Kin-10 knockdown stimulates ROS production in C. elegans
Excess intracellular ROS cause DNA damage, which can induce cellular senescence. We have also previously shown that ROS play a key role in CK2 inhibition-mediated senescence in human cells [12]. To investigate the role of ROS in aging of kin-10 RNAi worms, the amount of ROS was quantified using DCFDA and DHE. Kin-10 RNAi significantly increased the production of ROS in the worms (Figure 6, upper panels). Quantification of ROS levels showed that they increased approximately 1.5- to 2.3-fold depending on age and fluorescent probe in kin-10 RNAi worms compared with control RNAi worms (Figure 6, bottom panels). Consistently, wild-type N2 worms at day 8 of adulthood exhibited a markedly higher level of ROS than worms at day 1 of adulthood (Figure 6).
The ROS scavenger NAC counteracts the lifespan shortening and lipofuscin accumulation mediated by kin-10 knockdown
To determine the role of ROS in aging subsequent to kin-10 knockdown, worms were incubated with N-acetyl-L-cysteine (NAC), which is a commonly used ROS scavenger. Treatment with NAC (3 or 6 μM) significantly counteracted the lifespan shortening (Figure 7A; see also Supplemental Figure 3) and lipofuscin accumulation (Figure 7B) mediated by kin-10 knockdown. To exclude effects of NAC and kin-10 RNAi treatment on lifespan and lipofuscin accumulation during development, worms were treated with kin-10 RNAi and NAC only during adulthood.
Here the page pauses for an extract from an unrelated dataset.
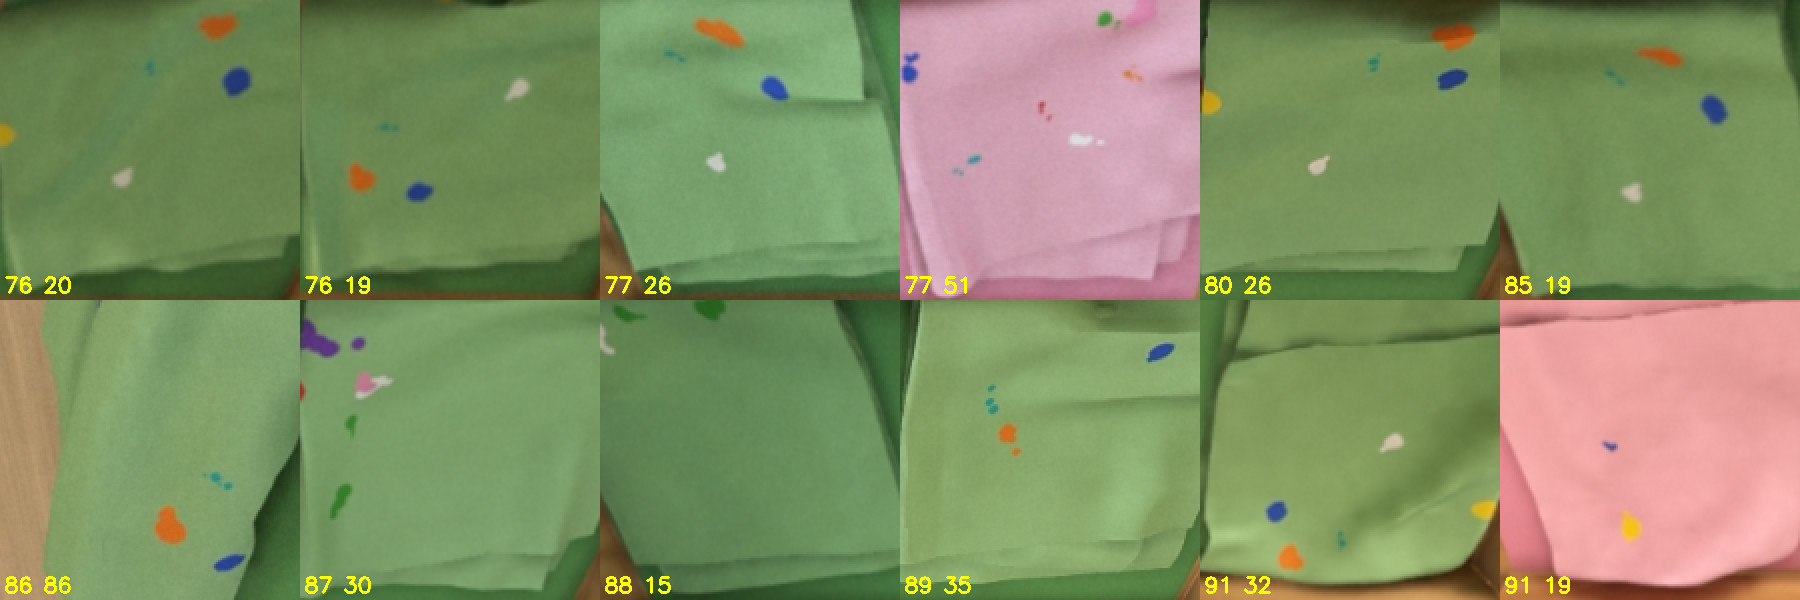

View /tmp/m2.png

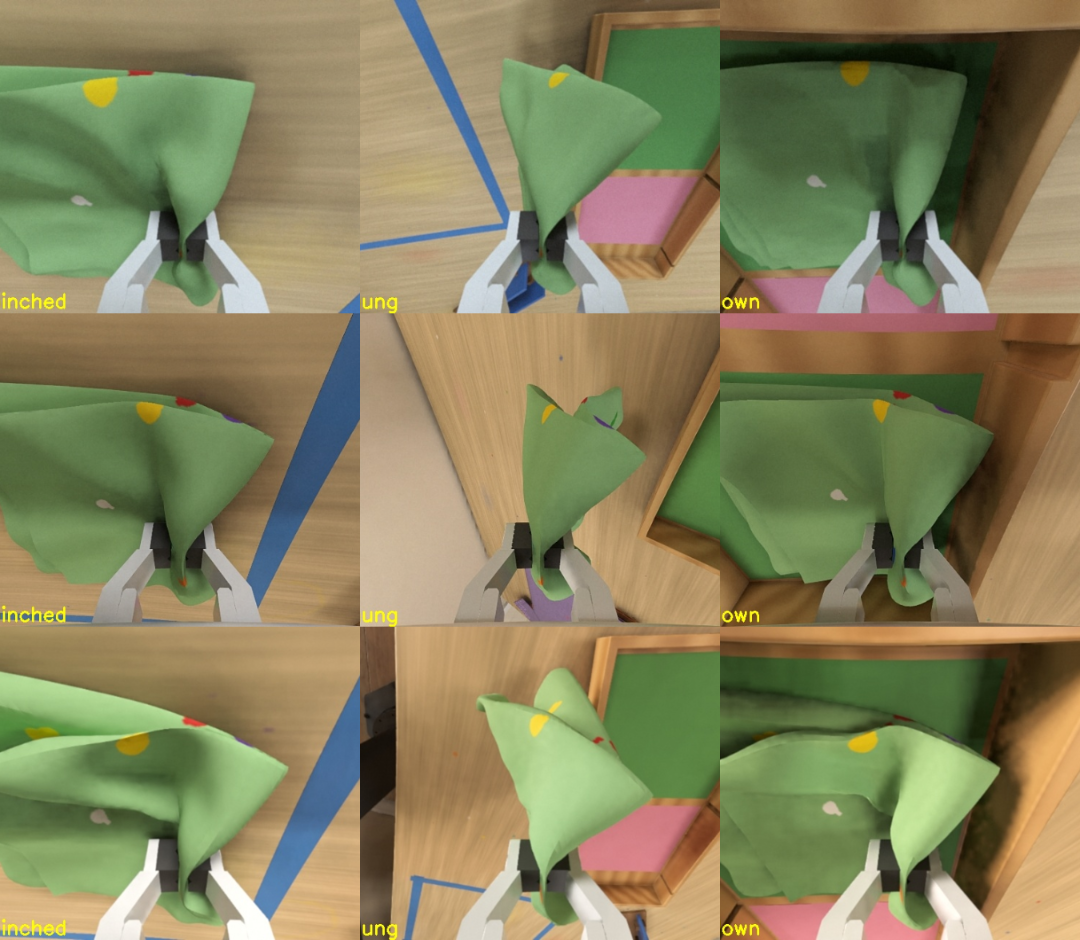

NAC treatment during adulthood only also showed similar counteracting effects on the lifespan shortening and lipofuscin accumulation (Supplemental Figure 4). These findings indicate that in worms, ROS production is one of the major upstream causes of aging induced by CK2 downregulation.
DISCUSSION
Previous studies demonstrated that the activity of CK2 decreases during replicative senescence in human fibroblast cells and with advancing age in rat tissues [10, 24]. In addition, CK2 inhibition induces premature senescence through the ROS-p53-p21Cip1/WAF1 pathway in human cells such as lung fibroblast IMR-90, colon cancer HCT116, and breast cancer MCF-7cells [11–15]. In this study, we examined whether CK2 modulated longevity in C. elegans. The present results indicate that CK2 activity decreased with advancing age in C. elegans (Figure 1A). Moreover, we showed here that downregulation of CK2 activity by knockdown of kin-10 (the ortholog of CK2β) shortened the lifespan of C. elegans (Figure 1C; see also Supplemental Figures 1 and 2A), induced several age-related biomarkers, increased lipofuscin accumulation (Figure 2A; see also Supplemental Figure 2B) and fat content (Figure 2B), reduced the pharyngeal pumping rate (Figure 1D) and the velocity of body movement (Figure 3C and 3D), and reduced resistance to heat and oxidative stress (Figure 3A and 3B). These events may be consistent with previous findings showing that the capacity for exercise is fundamental to longevity and more notably healthy aging [25], as well as that the accumulation of fat in aged worms may be due to an age-associated decline in tissue function [26]. In addition, CK2 downregulation in C. elegans promoted tri-methylation of lysine 9 in histone H3 (H3K9me3), which is a hallmark of senescence associated heterochromatin foci (SAHF) (J.W. Park and Y.S. Bae, manuscript in preparation). It has been reported that SAHF formation represses expression of cell cycle progression associated genes, such as cyclin A2 and transcription factor E2F target genes [27]. How does CK2 activity decrease with advancing age in C. elegans? Because our previous studies demonstrated that DNA methylation and microRNAs (miRNAs) are primarily involved in CK2α gene silencing during replicative senescence of human cells [28–30], we speculate that the underlying cause of age-dependent CK2 downregulation in worms may be related to DNA methylation or miRNAs.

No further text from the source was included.